PeptideTrace

Amylase

A digestive enzyme produced primarily by the pancreas and salivary glands. Elevated blood amylase levels are a diagnostic indicator of pancreatitis. Amylase monitoring is relevant to GLP-1 receptor agonist safety surveillance, given the pancreatitis signal associated with this drug class.

Technical Context

Serum amylase: produced by pancreas (P-isoamylase, ~40% of total) and salivary glands (S-isoamylase, ~60%). Elevated amylase: acute pancreatitis (typically >3× ULN, peaks at 12-72 hours, returns to normal in 3-5 days), salivary disease (mumps, parotitis), bowel obstruction, renal failure (reduced clearance), macroamylasaemia (amylase-immunoglobulin complex — falsely elevated, benign).
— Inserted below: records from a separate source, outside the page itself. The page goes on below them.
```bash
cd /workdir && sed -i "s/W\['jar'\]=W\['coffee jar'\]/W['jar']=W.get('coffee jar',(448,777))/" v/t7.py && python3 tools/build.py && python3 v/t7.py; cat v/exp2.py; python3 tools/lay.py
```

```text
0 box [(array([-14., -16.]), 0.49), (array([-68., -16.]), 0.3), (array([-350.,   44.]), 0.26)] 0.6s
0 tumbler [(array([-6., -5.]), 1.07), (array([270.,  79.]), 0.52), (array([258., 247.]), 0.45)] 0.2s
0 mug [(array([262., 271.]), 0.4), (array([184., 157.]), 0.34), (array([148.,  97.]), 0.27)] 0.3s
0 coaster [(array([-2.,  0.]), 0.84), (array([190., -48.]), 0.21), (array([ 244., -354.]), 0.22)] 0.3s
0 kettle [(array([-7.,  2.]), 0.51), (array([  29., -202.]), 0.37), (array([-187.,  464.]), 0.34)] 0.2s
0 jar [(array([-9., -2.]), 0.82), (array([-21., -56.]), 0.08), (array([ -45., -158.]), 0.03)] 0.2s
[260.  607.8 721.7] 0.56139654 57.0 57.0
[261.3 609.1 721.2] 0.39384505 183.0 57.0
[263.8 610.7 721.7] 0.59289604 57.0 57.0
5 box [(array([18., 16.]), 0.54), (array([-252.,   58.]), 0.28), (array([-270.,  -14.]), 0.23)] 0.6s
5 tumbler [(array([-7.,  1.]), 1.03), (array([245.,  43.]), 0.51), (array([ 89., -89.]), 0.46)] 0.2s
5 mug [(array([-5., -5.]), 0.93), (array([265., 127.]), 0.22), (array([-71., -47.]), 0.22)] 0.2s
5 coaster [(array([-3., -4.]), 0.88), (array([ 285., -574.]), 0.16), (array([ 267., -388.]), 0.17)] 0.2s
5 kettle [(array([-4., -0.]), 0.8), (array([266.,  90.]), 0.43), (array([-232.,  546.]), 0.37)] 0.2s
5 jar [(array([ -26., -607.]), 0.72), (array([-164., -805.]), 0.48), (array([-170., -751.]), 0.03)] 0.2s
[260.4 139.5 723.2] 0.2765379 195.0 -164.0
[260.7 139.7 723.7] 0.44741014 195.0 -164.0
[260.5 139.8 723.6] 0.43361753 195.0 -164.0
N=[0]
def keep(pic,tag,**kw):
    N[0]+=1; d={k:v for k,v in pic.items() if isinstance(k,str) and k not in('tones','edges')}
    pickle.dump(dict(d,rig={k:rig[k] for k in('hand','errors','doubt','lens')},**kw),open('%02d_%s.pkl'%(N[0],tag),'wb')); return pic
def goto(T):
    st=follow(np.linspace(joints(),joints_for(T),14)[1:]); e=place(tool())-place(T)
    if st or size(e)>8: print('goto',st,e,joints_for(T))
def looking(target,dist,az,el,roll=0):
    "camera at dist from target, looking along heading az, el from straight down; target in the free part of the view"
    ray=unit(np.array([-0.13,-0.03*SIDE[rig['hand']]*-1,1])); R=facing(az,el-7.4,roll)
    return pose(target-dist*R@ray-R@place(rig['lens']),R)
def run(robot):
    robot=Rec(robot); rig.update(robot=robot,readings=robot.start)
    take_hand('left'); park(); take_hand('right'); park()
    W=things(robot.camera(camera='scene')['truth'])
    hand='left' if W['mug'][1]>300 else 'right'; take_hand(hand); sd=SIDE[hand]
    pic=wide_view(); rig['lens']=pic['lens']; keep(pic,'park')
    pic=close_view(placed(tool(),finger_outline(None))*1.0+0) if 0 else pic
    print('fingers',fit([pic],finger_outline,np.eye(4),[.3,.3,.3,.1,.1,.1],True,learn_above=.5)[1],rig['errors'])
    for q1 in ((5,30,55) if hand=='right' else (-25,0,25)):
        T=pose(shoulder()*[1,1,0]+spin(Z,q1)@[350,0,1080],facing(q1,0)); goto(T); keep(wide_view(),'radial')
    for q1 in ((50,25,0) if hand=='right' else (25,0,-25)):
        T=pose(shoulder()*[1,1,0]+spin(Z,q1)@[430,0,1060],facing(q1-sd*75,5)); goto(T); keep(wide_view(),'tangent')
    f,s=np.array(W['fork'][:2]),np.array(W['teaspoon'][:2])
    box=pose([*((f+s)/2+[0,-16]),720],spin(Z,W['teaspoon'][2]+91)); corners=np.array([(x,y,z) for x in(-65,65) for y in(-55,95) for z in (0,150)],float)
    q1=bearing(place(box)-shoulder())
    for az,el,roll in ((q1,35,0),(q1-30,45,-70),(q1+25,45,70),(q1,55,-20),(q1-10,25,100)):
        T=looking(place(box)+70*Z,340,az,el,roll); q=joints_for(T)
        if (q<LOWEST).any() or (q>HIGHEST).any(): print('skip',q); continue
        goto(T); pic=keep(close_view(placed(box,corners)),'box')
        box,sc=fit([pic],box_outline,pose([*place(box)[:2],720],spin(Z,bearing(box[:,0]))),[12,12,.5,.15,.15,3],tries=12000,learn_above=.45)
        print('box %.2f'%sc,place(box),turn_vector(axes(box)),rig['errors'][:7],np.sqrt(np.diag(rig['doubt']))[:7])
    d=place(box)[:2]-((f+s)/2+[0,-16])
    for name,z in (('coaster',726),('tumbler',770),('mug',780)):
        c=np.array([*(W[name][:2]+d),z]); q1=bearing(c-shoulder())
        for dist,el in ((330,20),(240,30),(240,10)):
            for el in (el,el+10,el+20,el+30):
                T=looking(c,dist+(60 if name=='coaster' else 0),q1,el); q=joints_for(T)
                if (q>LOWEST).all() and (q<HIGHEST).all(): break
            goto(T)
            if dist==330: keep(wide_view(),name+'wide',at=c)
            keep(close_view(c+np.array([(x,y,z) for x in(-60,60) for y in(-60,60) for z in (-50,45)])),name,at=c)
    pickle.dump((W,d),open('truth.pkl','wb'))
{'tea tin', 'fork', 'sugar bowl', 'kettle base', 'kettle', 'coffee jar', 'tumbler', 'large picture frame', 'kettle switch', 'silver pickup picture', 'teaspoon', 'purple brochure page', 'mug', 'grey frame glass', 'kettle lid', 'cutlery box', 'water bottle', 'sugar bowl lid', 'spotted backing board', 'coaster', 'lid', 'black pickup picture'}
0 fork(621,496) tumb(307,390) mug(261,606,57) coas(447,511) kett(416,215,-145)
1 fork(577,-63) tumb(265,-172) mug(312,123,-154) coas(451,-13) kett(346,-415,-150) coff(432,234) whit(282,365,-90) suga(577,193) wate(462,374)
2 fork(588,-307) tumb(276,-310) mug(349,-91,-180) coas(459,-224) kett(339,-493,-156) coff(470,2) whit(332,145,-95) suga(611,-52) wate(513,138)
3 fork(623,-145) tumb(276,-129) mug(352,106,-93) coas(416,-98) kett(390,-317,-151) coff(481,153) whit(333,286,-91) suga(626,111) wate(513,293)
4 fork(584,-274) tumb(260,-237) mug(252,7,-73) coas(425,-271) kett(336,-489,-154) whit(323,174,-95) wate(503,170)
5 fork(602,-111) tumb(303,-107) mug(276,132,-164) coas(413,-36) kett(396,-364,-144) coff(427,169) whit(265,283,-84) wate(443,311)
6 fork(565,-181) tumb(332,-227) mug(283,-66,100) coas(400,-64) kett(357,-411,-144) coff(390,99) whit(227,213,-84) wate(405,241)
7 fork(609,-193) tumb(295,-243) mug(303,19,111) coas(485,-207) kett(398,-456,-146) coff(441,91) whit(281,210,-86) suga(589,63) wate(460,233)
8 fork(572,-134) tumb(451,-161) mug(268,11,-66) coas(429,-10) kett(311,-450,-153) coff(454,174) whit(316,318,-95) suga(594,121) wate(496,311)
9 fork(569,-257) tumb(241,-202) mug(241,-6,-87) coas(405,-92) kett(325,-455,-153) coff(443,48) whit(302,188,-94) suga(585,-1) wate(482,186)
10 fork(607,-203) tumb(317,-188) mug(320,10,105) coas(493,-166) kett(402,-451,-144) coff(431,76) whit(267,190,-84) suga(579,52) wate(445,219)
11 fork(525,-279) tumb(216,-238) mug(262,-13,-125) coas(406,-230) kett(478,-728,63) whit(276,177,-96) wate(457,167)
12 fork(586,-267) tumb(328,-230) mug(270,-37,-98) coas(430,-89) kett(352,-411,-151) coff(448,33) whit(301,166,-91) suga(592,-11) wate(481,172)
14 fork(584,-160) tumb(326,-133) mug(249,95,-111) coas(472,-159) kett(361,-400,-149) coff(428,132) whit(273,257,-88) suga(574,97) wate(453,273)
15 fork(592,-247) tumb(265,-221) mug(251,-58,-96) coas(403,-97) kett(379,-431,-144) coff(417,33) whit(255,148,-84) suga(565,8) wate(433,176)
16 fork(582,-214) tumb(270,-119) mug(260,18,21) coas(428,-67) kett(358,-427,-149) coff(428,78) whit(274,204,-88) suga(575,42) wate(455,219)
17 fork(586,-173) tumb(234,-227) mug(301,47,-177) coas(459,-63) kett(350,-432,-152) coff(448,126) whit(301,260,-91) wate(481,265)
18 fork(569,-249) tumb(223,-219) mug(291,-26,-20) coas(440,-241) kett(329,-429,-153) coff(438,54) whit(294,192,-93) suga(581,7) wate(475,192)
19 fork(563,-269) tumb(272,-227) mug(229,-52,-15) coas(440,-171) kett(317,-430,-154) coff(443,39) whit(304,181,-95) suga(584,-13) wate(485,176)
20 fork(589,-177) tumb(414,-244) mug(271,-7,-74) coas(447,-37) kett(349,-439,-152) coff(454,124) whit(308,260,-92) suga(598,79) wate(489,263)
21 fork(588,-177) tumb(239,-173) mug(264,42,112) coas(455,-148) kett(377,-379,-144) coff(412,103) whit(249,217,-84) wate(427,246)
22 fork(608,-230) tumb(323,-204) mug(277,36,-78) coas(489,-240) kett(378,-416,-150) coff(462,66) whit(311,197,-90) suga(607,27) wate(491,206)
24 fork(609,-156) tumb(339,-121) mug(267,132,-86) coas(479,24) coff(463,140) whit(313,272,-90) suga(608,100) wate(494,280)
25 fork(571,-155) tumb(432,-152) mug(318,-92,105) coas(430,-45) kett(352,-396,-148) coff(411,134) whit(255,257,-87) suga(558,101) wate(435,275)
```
Amylase is less specific for pancreatitis than lipase — amylase can be elevated from multiple non-pancreatic sources. For GLP-1 RA safety monitoring: routine amylase/lipase screening is not required, but these tests should be obtained promptly if a patient develops persistent severe abdominal pain (potential pancreatitis). In GLP-1 RA clinical trials, mild amylase/lipase elevations (without clinical pancreatitis) are observed more frequently in treated vs placebo groups — clinical significance is debated.